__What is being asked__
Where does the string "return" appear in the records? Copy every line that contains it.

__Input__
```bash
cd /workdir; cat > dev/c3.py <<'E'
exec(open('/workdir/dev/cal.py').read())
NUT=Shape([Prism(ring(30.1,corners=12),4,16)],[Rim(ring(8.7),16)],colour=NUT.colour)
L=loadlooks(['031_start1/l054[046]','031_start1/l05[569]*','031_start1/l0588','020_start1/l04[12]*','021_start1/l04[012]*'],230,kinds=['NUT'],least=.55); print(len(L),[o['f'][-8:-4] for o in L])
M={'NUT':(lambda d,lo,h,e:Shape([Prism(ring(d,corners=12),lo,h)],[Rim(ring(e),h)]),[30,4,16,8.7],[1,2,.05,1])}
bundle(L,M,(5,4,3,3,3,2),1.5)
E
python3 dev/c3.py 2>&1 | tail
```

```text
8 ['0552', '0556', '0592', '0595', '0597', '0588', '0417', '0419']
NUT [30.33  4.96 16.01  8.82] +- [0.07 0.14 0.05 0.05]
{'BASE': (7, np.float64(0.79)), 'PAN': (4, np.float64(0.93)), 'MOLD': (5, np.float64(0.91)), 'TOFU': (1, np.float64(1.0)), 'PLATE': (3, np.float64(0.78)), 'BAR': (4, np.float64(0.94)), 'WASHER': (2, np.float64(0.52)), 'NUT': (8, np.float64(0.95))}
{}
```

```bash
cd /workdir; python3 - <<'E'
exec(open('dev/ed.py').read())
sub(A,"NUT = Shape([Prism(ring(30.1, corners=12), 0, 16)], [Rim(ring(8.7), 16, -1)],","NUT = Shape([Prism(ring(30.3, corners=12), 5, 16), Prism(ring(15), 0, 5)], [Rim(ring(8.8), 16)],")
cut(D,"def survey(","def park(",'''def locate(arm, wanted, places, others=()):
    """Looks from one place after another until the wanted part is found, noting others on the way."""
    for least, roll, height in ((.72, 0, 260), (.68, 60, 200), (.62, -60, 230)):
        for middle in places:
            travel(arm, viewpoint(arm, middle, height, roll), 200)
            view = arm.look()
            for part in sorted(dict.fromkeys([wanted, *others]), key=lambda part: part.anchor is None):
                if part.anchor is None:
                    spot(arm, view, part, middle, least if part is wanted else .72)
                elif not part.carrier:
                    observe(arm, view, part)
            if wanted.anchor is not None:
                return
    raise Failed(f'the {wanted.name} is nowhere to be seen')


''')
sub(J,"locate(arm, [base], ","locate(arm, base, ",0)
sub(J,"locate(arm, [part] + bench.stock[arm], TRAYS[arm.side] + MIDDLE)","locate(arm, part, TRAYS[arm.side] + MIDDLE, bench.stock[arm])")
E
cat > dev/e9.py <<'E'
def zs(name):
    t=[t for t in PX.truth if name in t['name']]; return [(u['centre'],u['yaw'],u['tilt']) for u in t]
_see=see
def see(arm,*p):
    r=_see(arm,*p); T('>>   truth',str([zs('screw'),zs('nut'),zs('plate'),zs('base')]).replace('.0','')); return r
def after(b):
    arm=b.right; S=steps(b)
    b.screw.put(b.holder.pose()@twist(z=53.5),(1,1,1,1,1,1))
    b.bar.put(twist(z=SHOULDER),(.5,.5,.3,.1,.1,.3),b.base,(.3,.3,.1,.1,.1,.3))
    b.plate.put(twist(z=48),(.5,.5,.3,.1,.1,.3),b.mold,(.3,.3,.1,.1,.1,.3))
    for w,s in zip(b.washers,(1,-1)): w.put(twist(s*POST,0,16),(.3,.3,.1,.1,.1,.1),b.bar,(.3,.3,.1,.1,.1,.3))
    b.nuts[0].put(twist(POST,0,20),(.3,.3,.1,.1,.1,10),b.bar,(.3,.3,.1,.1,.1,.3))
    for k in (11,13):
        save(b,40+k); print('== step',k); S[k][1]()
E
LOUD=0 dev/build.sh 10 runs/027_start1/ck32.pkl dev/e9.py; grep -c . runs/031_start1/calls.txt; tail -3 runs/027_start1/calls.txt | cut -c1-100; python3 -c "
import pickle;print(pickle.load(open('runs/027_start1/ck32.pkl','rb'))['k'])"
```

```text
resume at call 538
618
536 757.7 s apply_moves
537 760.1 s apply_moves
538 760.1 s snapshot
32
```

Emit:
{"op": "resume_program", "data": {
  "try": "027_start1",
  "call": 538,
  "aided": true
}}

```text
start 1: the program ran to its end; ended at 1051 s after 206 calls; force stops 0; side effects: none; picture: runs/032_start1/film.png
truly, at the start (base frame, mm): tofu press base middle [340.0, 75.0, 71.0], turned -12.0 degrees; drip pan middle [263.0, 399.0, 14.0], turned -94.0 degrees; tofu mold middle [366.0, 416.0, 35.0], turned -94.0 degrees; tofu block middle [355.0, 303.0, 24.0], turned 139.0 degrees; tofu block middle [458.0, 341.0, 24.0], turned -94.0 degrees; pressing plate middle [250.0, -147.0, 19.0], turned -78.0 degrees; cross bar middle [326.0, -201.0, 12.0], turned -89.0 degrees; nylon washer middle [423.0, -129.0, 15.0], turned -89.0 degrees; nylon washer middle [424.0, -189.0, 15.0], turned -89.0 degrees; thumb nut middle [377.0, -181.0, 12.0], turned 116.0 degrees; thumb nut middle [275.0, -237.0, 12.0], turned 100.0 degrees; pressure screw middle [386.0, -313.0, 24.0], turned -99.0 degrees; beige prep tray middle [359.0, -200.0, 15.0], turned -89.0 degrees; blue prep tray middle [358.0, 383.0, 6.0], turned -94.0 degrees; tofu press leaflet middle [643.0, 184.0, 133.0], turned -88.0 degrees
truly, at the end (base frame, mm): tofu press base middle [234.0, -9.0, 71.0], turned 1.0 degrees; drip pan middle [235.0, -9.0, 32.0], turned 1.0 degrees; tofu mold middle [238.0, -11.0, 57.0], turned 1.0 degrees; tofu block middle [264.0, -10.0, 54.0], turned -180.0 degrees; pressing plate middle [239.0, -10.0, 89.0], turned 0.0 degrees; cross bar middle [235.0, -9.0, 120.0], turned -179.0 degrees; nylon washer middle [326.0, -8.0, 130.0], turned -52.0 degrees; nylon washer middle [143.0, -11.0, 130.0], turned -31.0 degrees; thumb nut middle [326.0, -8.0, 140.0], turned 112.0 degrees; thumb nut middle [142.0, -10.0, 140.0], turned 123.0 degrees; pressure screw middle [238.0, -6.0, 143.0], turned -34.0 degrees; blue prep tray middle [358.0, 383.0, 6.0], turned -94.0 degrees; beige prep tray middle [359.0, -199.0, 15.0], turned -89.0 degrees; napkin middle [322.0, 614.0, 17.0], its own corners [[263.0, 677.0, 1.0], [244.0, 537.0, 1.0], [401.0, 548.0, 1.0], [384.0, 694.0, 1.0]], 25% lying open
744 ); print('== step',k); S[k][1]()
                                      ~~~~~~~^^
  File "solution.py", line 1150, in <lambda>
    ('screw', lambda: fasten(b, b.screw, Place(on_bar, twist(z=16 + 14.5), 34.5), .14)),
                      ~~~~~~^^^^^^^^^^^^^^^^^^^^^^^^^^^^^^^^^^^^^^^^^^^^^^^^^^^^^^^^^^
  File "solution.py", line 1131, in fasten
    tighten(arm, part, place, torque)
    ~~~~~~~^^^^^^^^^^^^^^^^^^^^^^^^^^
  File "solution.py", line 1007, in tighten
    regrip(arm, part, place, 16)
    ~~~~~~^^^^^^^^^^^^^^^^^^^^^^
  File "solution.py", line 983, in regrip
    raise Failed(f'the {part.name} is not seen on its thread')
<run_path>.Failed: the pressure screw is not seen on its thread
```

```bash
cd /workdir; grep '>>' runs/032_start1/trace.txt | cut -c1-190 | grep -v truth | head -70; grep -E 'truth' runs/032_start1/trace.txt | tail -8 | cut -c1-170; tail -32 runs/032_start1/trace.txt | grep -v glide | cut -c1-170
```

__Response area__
                return
    t=[t for t in PX.truth if name in t['name']]; return [(u['centre'],u['yaw'],u['tilt']) for u in t]
    r=_see(arm,*p); T('>>   truth',str([zs('screw'),zs('nut'),zs('plate'),zs('base')]).replace('.0','')); return r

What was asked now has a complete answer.